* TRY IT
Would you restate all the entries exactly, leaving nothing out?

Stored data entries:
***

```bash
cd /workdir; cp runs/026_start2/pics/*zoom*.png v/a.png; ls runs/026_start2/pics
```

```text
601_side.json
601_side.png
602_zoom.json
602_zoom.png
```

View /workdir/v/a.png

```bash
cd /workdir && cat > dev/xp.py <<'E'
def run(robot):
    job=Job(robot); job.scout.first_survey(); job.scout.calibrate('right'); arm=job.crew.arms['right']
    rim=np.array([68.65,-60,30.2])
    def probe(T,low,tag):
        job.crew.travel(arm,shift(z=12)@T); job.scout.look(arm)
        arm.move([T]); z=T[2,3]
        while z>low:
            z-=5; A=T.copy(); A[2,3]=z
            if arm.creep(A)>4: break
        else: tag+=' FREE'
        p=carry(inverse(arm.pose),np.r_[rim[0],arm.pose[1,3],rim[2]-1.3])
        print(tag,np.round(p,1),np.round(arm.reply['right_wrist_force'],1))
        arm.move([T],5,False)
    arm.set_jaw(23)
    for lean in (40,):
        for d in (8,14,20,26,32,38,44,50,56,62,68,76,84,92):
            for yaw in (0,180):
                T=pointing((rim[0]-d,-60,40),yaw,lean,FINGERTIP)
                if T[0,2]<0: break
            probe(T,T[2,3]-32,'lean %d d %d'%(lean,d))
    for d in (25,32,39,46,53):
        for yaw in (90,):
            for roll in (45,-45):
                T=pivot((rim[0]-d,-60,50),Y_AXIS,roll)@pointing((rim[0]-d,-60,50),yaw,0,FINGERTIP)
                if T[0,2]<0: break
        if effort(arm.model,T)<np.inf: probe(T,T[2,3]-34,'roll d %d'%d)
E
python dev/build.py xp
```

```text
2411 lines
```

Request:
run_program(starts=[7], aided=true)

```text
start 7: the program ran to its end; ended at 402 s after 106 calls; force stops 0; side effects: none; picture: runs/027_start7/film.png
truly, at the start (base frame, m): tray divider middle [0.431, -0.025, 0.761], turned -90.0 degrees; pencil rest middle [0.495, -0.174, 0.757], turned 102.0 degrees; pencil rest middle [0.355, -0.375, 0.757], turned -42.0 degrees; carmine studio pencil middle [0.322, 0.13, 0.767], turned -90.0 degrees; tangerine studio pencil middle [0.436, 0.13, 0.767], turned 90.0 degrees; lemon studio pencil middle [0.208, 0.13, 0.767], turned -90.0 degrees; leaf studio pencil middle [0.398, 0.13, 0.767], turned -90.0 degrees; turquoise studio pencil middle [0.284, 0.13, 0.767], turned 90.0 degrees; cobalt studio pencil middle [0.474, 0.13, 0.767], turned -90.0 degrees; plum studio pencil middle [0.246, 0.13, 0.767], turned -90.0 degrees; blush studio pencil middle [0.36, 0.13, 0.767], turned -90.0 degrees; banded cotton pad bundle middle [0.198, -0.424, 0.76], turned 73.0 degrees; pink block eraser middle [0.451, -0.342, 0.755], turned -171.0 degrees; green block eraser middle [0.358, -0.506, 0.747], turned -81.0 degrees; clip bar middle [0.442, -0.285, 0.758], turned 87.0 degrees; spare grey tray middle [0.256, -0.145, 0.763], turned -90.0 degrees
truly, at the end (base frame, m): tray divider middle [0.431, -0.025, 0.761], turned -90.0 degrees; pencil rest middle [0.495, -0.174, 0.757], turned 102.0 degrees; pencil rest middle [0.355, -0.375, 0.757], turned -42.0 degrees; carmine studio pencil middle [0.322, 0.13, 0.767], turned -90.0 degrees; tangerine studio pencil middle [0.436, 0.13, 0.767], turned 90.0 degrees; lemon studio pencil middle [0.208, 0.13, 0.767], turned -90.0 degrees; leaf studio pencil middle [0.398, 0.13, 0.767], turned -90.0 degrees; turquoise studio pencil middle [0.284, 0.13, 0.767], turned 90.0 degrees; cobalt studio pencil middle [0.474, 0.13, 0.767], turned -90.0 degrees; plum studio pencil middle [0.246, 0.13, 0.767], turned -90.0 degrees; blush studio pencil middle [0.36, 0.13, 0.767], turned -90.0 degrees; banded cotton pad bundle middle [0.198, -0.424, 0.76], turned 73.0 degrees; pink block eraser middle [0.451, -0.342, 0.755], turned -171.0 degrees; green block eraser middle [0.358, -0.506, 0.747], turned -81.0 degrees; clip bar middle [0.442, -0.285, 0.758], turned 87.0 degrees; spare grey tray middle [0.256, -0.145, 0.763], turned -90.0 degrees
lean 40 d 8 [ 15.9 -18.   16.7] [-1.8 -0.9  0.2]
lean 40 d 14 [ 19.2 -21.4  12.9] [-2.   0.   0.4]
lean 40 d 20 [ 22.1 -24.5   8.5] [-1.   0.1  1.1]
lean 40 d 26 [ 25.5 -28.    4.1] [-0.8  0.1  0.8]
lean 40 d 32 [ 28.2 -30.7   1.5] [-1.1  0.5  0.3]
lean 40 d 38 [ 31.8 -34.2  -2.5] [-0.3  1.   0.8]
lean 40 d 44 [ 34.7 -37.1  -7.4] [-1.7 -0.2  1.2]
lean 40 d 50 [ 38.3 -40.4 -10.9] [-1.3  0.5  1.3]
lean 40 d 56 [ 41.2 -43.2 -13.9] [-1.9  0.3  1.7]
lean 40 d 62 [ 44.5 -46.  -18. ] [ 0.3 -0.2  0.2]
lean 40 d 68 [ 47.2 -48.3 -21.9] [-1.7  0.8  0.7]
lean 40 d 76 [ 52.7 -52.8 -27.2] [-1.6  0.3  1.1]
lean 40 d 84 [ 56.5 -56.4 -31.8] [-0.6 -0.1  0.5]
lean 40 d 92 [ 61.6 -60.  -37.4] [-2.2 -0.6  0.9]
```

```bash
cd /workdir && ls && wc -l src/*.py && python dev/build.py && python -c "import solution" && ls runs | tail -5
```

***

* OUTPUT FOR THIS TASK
```bash
cd /workdir; cp runs/026_start2/pics/*zoom*.png v/a.png; ls runs/026_start2/pics
```

```text
601_side.json
601_side.png
602_zoom.json
602_zoom.png
```

View /workdir/v/a.png

```bash
cd /workdir && cat > dev/xp.py <<'E'
def run(robot):
    job=Job(robot); job.scout.first_survey(); job.scout.calibrate('right'); arm=job.crew.arms['right']
    rim=np.array([68.65,-60,30.2])
    def probe(T,low,tag):
        job.crew.travel(arm,shift(z=12)@T); job.scout.look(arm)
        arm.move([T]); z=T[2,3]
        while z>low:
            z-=5; A=T.copy(); A[2,3]=z
            if arm.creep(A)>4: break
        else: tag+=' FREE'
        p=carry(inverse(arm.pose),np.r_[rim[0],arm.pose[1,3],rim[2]-1.3])
        print(tag,np.round(p,1),np.round(arm.reply['right_wrist_force'],1))
        arm.move([T],5,False)
    arm.set_jaw(23)
    for lean in (40,):
        for d in (8,14,20,26,32,38,44,50,56,62,68,76,84,92):
            for yaw in (0,180):
                T=pointing((rim[0]-d,-60,40),yaw,lean,FINGERTIP)
                if T[0,2]<0: break
            probe(T,T[2,3]-32,'lean %d d %d'%(lean,d))
    for d in (25,32,39,46,53):
        for yaw in (90,):
            for roll in (45,-45):
                T=pivot((rim[0]-d,-60,50),Y_AXIS,roll)@pointing((rim[0]-d,-60,50),yaw,0,FINGERTIP)
                if T[0,2]<0: break
        if effort(arm.model,T)<np.inf: probe(T,T[2,3]-34,'roll d %d'%d)
E
python dev/build.py xp
```

```text
2411 lines
```

Request:
run_program(starts=[7], aided=true)

```text
start 7: the program ran to its end; ended at 402 s after 106 calls; force stops 0; side effects: none; picture: runs/027_start7/film.png
truly, at the start (base frame, m): tray divider middle [0.431, -0.025, 0.761], turned -90.0 degrees; pencil rest middle [0.495, -0.174, 0.757], turned 102.0 degrees; pencil rest middle [0.355, -0.375, 0.757], turned -42.0 degrees; carmine studio pencil middle [0.322, 0.13, 0.767], turned -90.0 degrees; tangerine studio pencil middle [0.436, 0.13, 0.767], turned 90.0 degrees; lemon studio pencil middle [0.208, 0.13, 0.767], turned -90.0 degrees; leaf studio pencil middle [0.398, 0.13, 0.767], turned -90.0 degrees; turquoise studio pencil middle [0.284, 0.13, 0.767], turned 90.0 degrees; cobalt studio pencil middle [0.474, 0.13, 0.767], turned -90.0 degrees; plum studio pencil middle [0.246, 0.13, 0.767], turned -90.0 degrees; blush studio pencil middle [0.36, 0.13, 0.767], turned -90.0 degrees; banded cotton pad bundle middle [0.198, -0.424, 0.76], turned 73.0 degrees; pink block eraser middle [0.451, -0.342, 0.755], turned -171.0 degrees; green block eraser middle [0.358, -0.506, 0.747], turned -81.0 degrees; clip bar middle [0.442, -0.285, 0.758], turned 87.0 degrees; spare grey tray middle [0.256, -0.145, 0.763], turned -90.0 degrees
truly, at the end (base frame, m): tray divider middle [0.431, -0.025, 0.761], turned -90.0 degrees; pencil rest middle [0.495, -0.174, 0.757], turned 102.0 degrees; pencil rest middle [0.355, -0.375, 0.757], turned -42.0 degrees; carmine studio pencil middle [0.322, 0.13, 0.767], turned -90.0 degrees; tangerine studio pencil middle [0.436, 0.13, 0.767], turned 90.0 degrees; lemon studio pencil middle [0.208, 0.13, 0.767], turned -90.0 degrees; leaf studio pencil middle [0.398, 0.13, 0.767], turned -90.0 degrees; turquoise studio pencil middle [0.284, 0.13, 0.767], turned 90.0 degrees; cobalt studio pencil middle [0.474, 0.13, 0.767], turned -90.0 degrees; plum studio pencil middle [0.246, 0.13, 0.767], turned -90.0 degrees; blush studio pencil middle [0.36, 0.13, 0.767], turned -90.0 degrees; banded cotton pad bundle middle [0.198, -0.424, 0.76], turned 73.0 degrees; pink block eraser middle [0.451, -0.342, 0.755], turned -171.0 degrees; green block eraser middle [0.358, -0.506, 0.747], turned -81.0 degrees; clip bar middle [0.442, -0.285, 0.758], turned 87.0 degrees; spare grey tray middle [0.256, -0.145, 0.763], turned -90.0 degrees
lean 40 d 8 [ 15.9 -18.   16.7] [-1.8 -0.9  0.2]
lean 40 d 14 [ 19.2 -21.4  12.9] [-2.   0.   0.4]
lean 40 d 20 [ 22.1 -24.5   8.5] [-1.   0.1  1.1]
lean 40 d 26 [ 25.5 -28.    4.1] [-0.8  0.1  0.8]
lean 40 d 32 [ 28.2 -30.7   1.5] [-1.1  0.5  0.3]
lean 40 d 38 [ 31.8 -34.2  -2.5] [-0.3  1.   0.8]
lean 40 d 44 [ 34.7 -37.1  -7.4] [-1.7 -0.2  1.2]
lean 40 d 50 [ 38.3 -40.4 -10.9] [-1.3  0.5  1.3]
lean 40 d 56 [ 41.2 -43.2 -13.9] [-1.9  0.3  1.7]
lean 40 d 62 [ 44.5 -46.  -18. ] [ 0.3 -0.2  0.2]
lean 40 d 68 [ 47.2 -48.3 -21.9] [-1.7  0.8  0.7]
lean 40 d 76 [ 52.7 -52.8 -27.2] [-1.6  0.3  1.1]
lean 40 d 84 [ 56.5 -56.4 -31.8] [-0.6 -0.1  0.5]
lean 40 d 92 [ 61.6 -60.  -37.4] [-2.2 -0.6  0.9]
```

```bash
cd /workdir && ls && wc -l src/*.py && python dev/build.py && python -c "import solution" && ls runs | tail -5
```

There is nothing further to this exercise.